Columns, Opinion

VASQUEZ: Senses of home

I take a step outside the cool arms of air conditioning. The blue brightness makes my eyes squint even behind my dark sunglasses. Twenty different shades of green are at my sandaled feet. My hair is flying behind me in a light breeze that doesn’t quite mask the heavy humidity. I walk out of the shade and into the burning sunlight that is felt in every cell of my body. Vivid colors and heat on my bare skin. This is what I see when I think of home.

Ah, the Sunshine State. I grew up in these suburban streets, just a short drive away from the beach, close enough for adventures in the city jungles of Miami and Fort Lauderdale. There truly is nothing like your hometown. It doesn’t matter how many places you visit, travel to or settle down in. Where you grow up defines you in a way nothing else can. It takes an early hold on your heart and writes its secrets in your veins.

Home. This one word will evoke a world of flashbacks and sensations, a different feeling for each individual. At some point, the word will take on multiple meanings as you try and merge the senses of the past and the present. When you invest your heart and soul into a place, its essence will become the lifeblood that keeps you going. The more places you invest in, the stronger you will be moving forward.

The cold doorknob turns in my hand, and I hop lightly down the three steps into the brisk autumn air. Shades of orange and pink that don’t exist in the English language paint the sky a brilliant sunset. The trees whistle a song to the wind that rests on their branches. The marriage of history and modernity is celebrated in the buildings that surround me. In the street, cars fight like schoolchildren for their place in the road. Soft chatter. Horns beeping. Buses exhaling. Above my head, my lighthouse has just turned on: The square Citgo sign smiles at me, always waiting to guide me home.

Boston. My latest definition of home. Sometimes it takes a while to adapt to a place, but it has been less than a year for me and I already find myself melting in its essence. I feel the city life pumping in my heart, emphasizing my experiences and reminding me there is still so much I haven’t seen. I take one look outside my brownstone window, and I know this place will have as strong a presence within me as the blazing warmth from my hometown.

These are my two somewhat conflicting definitions of home. They swirl in my heart and blend together. I hear the sounds of the city that has changed me, taught me, and defined me in so short a time. I feel the hot sand on my skin and the salty ocean atmosphere in my lungs that relaxes my mind and my senses. The opposite ends of the East Coast that play tug of war with the strings of my heart.

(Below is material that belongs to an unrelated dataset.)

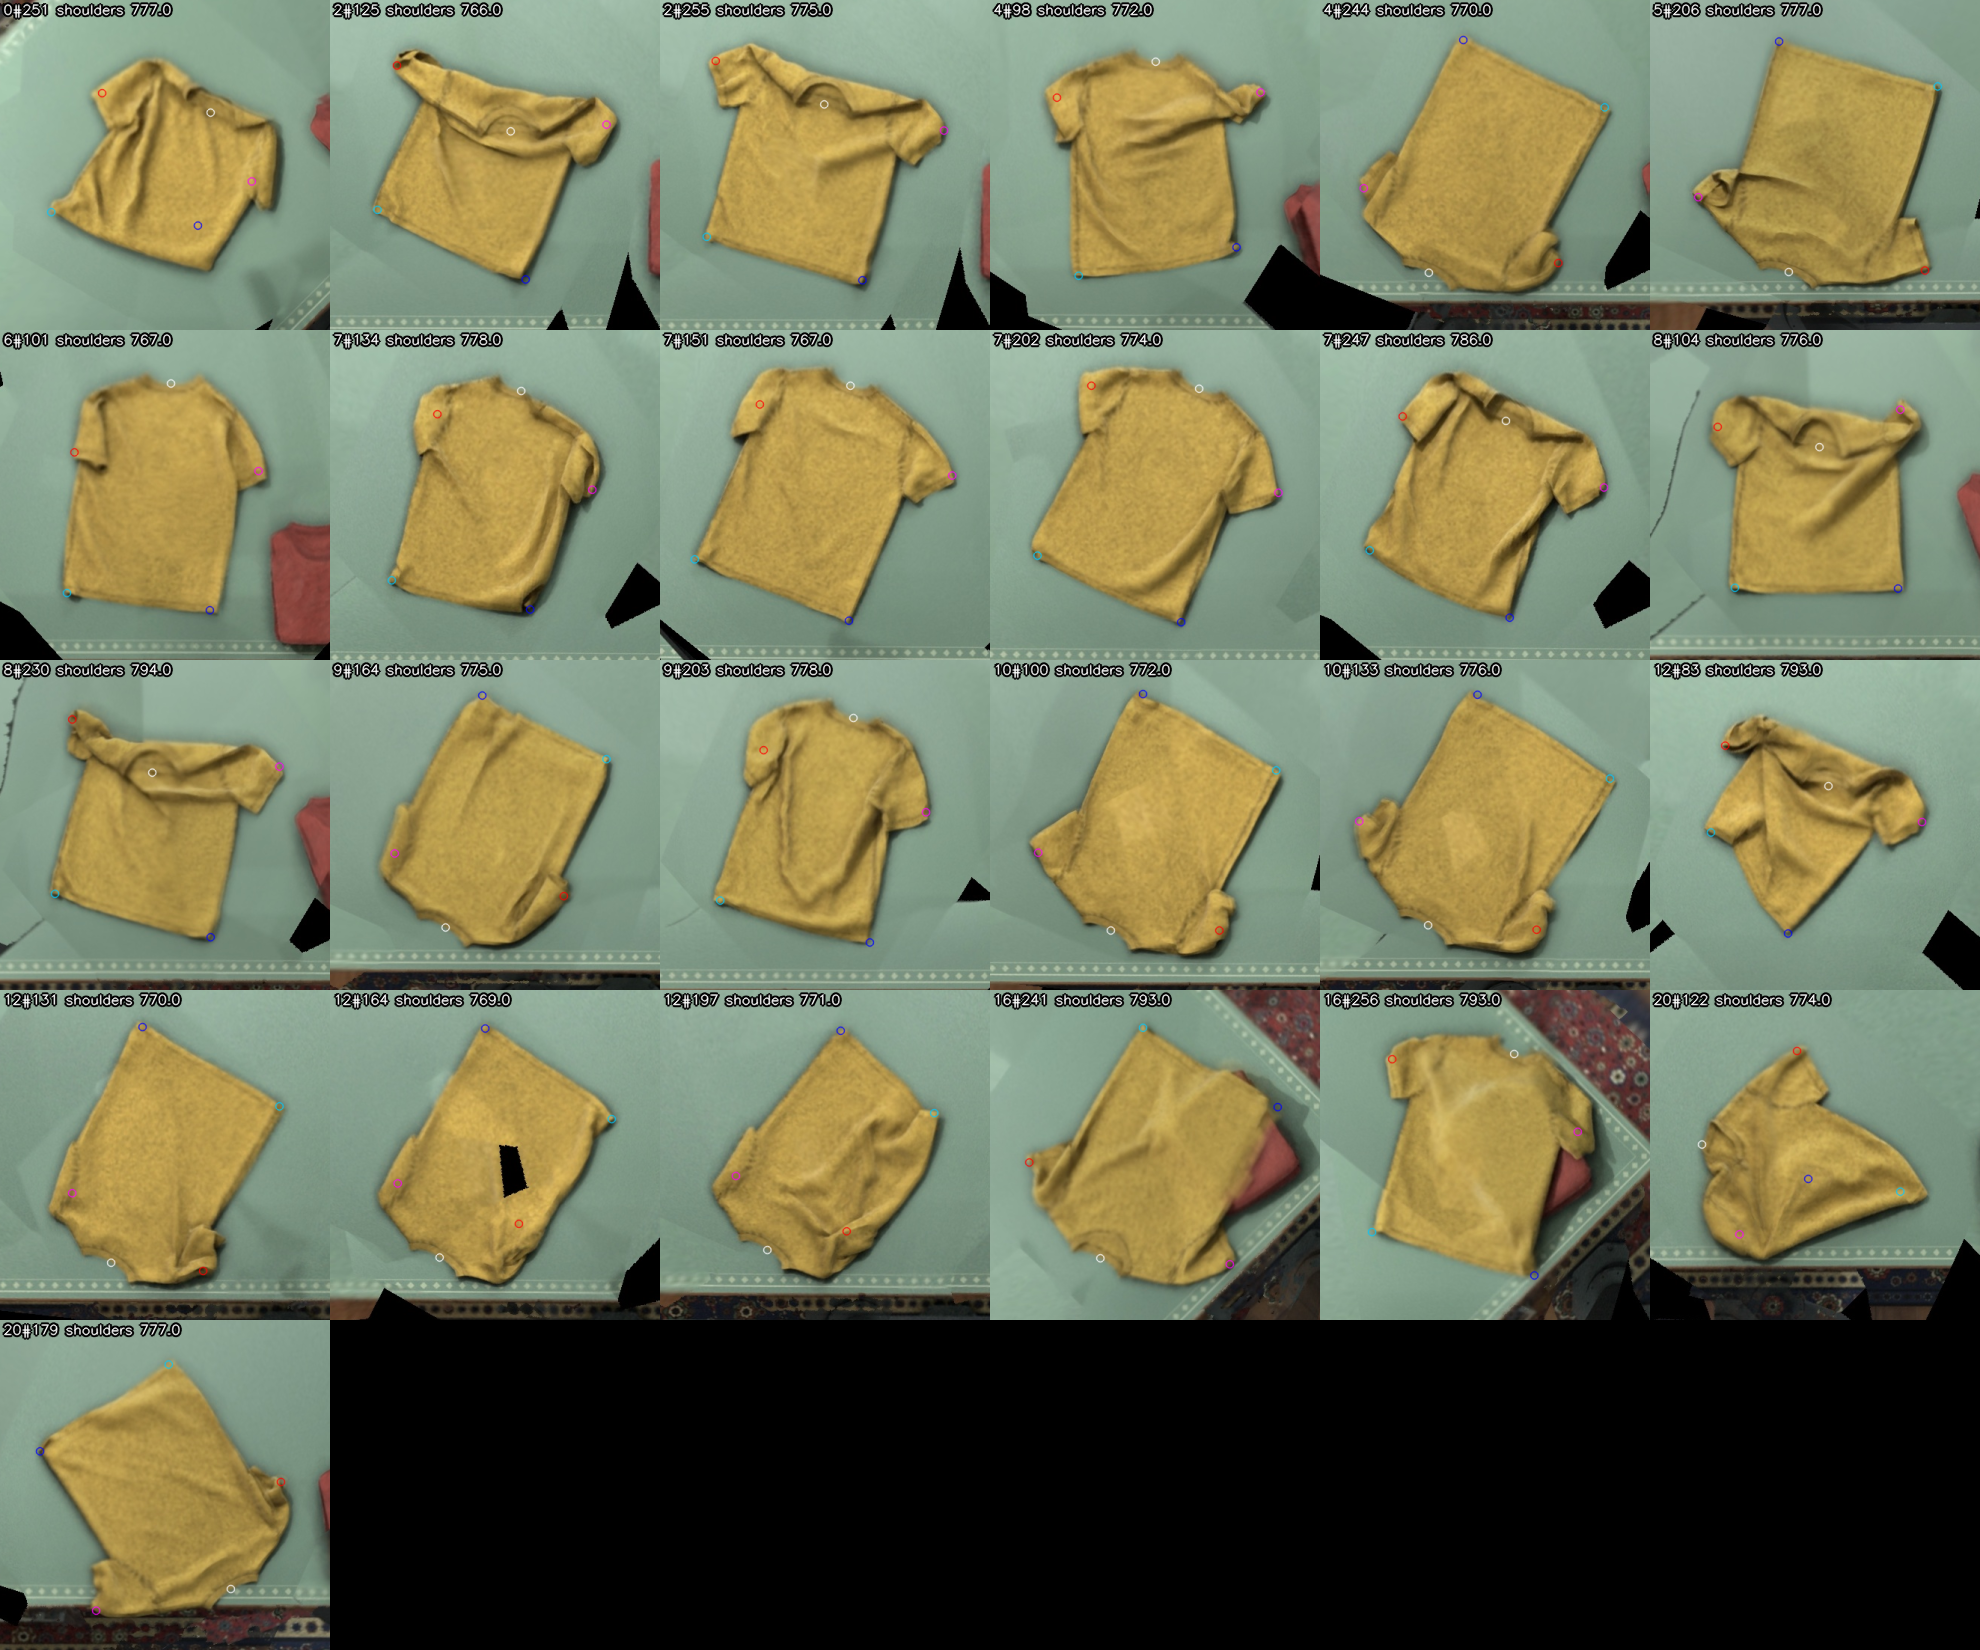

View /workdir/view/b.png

And it is wonderful. The sensations fuse in their extremes and create this unique definition made for me and no one else. I wouldn’t trade it for the world. One day, I will move away again. I will make my home in a new place. It will be completely unfamiliar and vibrating in its mysteries. Time will pass. I will breathe my life into my new environment and let it charge me with all it has to offer. As I change and adapt once again, it will slowly begin to add its own colors to my heart. The definition will grow wider and more meaningful. New faces will smile at me, new memories will grab my senses and become the images I see when I close my eyes.

A quote to live by: “The world is a book, and those who do not travel read only a page.” Do not be afraid to make multiple homes. Let your surroundings define you. Invest yourself in new places and let them become as much a part of you as you are of them. Create these senses of home in every place you give your heart to. And most importantly, never forget the home that started it all, whose voice resounds louder than any in the script of your life.